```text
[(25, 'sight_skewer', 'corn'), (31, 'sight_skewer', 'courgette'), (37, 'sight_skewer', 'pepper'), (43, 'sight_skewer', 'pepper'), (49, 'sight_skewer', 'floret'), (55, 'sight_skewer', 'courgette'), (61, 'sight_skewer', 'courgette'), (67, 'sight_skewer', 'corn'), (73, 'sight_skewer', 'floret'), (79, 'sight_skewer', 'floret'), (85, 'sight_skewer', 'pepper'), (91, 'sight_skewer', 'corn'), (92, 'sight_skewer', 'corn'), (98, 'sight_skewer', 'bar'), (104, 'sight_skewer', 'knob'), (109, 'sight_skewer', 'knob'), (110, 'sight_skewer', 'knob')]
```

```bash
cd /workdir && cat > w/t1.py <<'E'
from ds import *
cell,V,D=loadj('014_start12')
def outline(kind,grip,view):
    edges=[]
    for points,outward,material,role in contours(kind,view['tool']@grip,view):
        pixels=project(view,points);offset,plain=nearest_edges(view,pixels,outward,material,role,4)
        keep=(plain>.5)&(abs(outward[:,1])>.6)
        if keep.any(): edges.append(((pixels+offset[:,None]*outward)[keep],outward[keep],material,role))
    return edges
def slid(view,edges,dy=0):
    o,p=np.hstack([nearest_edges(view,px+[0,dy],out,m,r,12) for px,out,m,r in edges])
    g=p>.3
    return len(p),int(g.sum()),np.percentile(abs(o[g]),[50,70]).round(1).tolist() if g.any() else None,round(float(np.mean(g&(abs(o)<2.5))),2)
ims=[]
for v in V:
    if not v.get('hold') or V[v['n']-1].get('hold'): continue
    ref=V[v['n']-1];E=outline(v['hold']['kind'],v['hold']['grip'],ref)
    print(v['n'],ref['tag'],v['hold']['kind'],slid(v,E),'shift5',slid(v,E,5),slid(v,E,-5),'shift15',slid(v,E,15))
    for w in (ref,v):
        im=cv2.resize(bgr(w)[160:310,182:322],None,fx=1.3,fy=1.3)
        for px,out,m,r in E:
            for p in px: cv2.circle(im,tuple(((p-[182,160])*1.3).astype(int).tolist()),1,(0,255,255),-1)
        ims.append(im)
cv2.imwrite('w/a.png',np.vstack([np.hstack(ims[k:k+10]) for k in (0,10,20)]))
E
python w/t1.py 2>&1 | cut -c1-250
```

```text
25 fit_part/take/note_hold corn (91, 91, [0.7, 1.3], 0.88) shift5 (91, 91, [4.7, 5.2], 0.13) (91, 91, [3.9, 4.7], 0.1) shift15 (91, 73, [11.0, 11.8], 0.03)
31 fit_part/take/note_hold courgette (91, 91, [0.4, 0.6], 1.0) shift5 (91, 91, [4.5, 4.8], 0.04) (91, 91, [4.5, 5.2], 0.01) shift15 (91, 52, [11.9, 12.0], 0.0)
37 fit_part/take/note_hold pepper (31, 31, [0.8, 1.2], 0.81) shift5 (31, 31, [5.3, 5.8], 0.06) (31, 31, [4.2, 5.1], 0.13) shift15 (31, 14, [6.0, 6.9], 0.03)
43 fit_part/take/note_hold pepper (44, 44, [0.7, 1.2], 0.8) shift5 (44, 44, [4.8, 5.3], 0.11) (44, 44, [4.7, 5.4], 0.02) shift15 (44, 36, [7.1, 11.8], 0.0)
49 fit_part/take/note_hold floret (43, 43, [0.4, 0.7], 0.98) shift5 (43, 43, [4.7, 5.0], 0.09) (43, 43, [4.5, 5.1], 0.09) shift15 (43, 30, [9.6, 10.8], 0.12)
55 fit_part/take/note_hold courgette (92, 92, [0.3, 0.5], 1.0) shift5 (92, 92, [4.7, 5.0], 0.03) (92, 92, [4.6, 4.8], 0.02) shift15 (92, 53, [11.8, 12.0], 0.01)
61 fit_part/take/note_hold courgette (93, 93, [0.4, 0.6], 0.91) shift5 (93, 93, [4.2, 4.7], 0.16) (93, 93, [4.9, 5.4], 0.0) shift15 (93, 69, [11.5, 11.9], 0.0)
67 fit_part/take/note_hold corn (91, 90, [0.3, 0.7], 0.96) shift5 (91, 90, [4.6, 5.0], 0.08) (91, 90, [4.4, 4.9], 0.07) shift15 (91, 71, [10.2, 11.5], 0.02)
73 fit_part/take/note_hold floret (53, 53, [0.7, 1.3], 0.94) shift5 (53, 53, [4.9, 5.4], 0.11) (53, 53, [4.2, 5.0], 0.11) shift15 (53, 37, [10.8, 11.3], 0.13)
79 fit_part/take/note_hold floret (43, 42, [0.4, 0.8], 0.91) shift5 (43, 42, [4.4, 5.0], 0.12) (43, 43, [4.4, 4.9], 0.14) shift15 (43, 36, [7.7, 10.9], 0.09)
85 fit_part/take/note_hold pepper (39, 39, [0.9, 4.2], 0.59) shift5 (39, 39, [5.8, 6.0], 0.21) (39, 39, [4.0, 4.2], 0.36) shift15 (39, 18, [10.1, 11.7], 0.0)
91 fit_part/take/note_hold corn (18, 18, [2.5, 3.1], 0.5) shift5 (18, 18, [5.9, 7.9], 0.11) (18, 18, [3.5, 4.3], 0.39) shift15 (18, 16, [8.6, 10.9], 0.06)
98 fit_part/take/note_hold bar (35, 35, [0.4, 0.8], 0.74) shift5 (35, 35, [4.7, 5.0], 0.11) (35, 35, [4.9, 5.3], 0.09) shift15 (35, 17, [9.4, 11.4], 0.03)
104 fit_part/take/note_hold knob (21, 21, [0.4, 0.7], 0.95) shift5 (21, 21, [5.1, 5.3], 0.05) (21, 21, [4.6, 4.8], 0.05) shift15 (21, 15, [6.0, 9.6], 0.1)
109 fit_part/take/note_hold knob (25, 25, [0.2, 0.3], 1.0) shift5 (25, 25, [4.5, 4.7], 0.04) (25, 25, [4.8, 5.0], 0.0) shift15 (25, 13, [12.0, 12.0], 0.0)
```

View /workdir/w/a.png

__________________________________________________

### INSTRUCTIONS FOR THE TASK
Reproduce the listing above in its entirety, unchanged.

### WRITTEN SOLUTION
```text
[(25, 'sight_skewer', 'corn'), (31, 'sight_skewer', 'courgette'), (37, 'sight_skewer', 'pepper'), (43, 'sight_skewer', 'pepper'), (49, 'sight_skewer', 'floret'), (55, 'sight_skewer', 'courgette'), (61, 'sight_skewer', 'courgette'), (67, 'sight_skewer', 'corn'), (73, 'sight_skewer', 'floret'), (79, 'sight_skewer', 'floret'), (85, 'sight_skewer', 'pepper'), (91, 'sight_skewer', 'corn'), (92, 'sight_skewer', 'corn'), (98, 'sight_skewer', 'bar'), (104, 'sight_skewer', 'knob'), (109, 'sight_skewer', 'knob'), (110, 'sight_skewer', 'knob')]
```

```bash
cd /workdir && cat > w/t1.py <<'E'
from ds import *
cell,V,D=loadj('014_start12')
def outline(kind,grip,view):
    edges=[]
    for points,outward,material,role in contours(kind,view['tool']@grip,view):
        pixels=project(view,points);offset,plain=nearest_edges(view,pixels,outward,material,role,4)
        keep=(plain>.5)&(abs(outward[:,1])>.6)
        if keep.any(): edges.append(((pixels+offset[:,None]*outward)[keep],outward[keep],material,role))
    return edges
def slid(view,edges,dy=0):
    o,p=np.hstack([nearest_edges(view,px+[0,dy],out,m,r,12) for px,out,m,r in edges])
    g=p>.3
    return len(p),int(g.sum()),np.percentile(abs(o[g]),[50,70]).round(1).tolist() if g.any() else None,round(float(np.mean(g&(abs(o)<2.5))),2)
ims=[]
for v in V:
    if not v.get('hold') or V[v['n']-1].get('hold'): continue
    ref=V[v['n']-1];E=outline(v['hold']['kind'],v['hold']['grip'],ref)
    print(v['n'],ref['tag'],v['hold']['kind'],slid(v,E),'shift5',slid(v,E,5),slid(v,E,-5),'shift15',slid(v,E,15))
    for w in (ref,v):
        im=cv2.resize(bgr(w)[160:310,182:322],None,fx=1.3,fy=1.3)
        for px,out,m,r in E:
            for p in px: cv2.circle(im,tuple(((p-[182,160])*1.3).astype(int).tolist()),1,(0,255,255),-1)
        ims.append(im)
cv2.imwrite('w/a.png',np.vstack([np.hstack(ims[k:k+10]) for k in (0,10,20)]))
E
python w/t1.py 2>&1 | cut -c1-250
```

```text
25 fit_part/take/note_hold corn (91, 91, [0.7, 1.3], 0.88) shift5 (91, 91, [4.7, 5.2], 0.13) (91, 91, [3.9, 4.7], 0.1) shift15 (91, 73, [11.0, 11.8], 0.03)
31 fit_part/take/note_hold courgette (91, 91, [0.4, 0.6], 1.0) shift5 (91, 91, [4.5, 4.8], 0.04) (91, 91, [4.5, 5.2], 0.01) shift15 (91, 52, [11.9, 12.0], 0.0)
37 fit_part/take/note_hold pepper (31, 31, [0.8, 1.2], 0.81) shift5 (31, 31, [5.3, 5.8], 0.06) (31, 31, [4.2, 5.1], 0.13) shift15 (31, 14, [6.0, 6.9], 0.03)
43 fit_part/take/note_hold pepper (44, 44, [0.7, 1.2], 0.8) shift5 (44, 44, [4.8, 5.3], 0.11) (44, 44, [4.7, 5.4], 0.02) shift15 (44, 36, [7.1, 11.8], 0.0)
49 fit_part/take/note_hold floret (43, 43, [0.4, 0.7], 0.98) shift5 (43, 43, [4.7, 5.0], 0.09) (43, 43, [4.5, 5.1], 0.09) shift15 (43, 30, [9.6, 10.8], 0.12)
55 fit_part/take/note_hold courgette (92, 92, [0.3, 0.5], 1.0) shift5 (92, 92, [4.7, 5.0], 0.03) (92, 92, [4.6, 4.8], 0.02) shift15 (92, 53, [11.8, 12.0], 0.01)
61 fit_part/take/note_hold courgette (93, 93, [0.4, 0.6], 0.91) shift5 (93, 93, [4.2, 4.7], 0.16) (93, 93, [4.9, 5.4], 0.0) shift15 (93, 69, [11.5, 11.9], 0.0)
67 fit_part/take/note_hold corn (91, 90, [0.3, 0.7], 0.96) shift5 (91, 90, [4.6, 5.0], 0.08) (91, 90, [4.4, 4.9], 0.07) shift15 (91, 71, [10.2, 11.5], 0.02)
73 fit_part/take/note_hold floret (53, 53, [0.7, 1.3], 0.94) shift5 (53, 53, [4.9, 5.4], 0.11) (53, 53, [4.2, 5.0], 0.11) shift15 (53, 37, [10.8, 11.3], 0.13)
79 fit_part/take/note_hold floret (43, 42, [0.4, 0.8], 0.91) shift5 (43, 42, [4.4, 5.0], 0.12) (43, 43, [4.4, 4.9], 0.14) shift15 (43, 36, [7.7, 10.9], 0.09)
85 fit_part/take/note_hold pepper (39, 39, [0.9, 4.2], 0.59) shift5 (39, 39, [5.8, 6.0], 0.21) (39, 39, [4.0, 4.2], 0.36) shift15 (39, 18, [10.1, 11.7], 0.0)
91 fit_part/take/note_hold corn (18, 18, [2.5, 3.1], 0.5) shift5 (18, 18, [5.9, 7.9], 0.11) (18, 18, [3.5, 4.3], 0.39) shift15 (18, 16, [8.6, 10.9], 0.06)
98 fit_part/take/note_hold bar (35, 35, [0.4, 0.8], 0.74) shift5 (35, 35, [4.7, 5.0], 0.11) (35, 35, [4.9, 5.3], 0.09) shift15 (35, 17, [9.4, 11.4], 0.03)
104 fit_part/take/note_hold knob (21, 21, [0.4, 0.7], 0.95) shift5 (21, 21, [5.1, 5.3], 0.05) (21, 21, [4.6, 4.8], 0.05) shift15 (21, 15, [6.0, 9.6], 0.1)
109 fit_part/take/note_hold knob (25, 25, [0.2, 0.3], 1.0) shift5 (25, 25, [4.5, 4.7], 0.04) (25, 25, [4.8, 5.0], 0.0) shift15 (25, 13, [12.0, 12.0], 0.0)
```

View /workdir/w/a.png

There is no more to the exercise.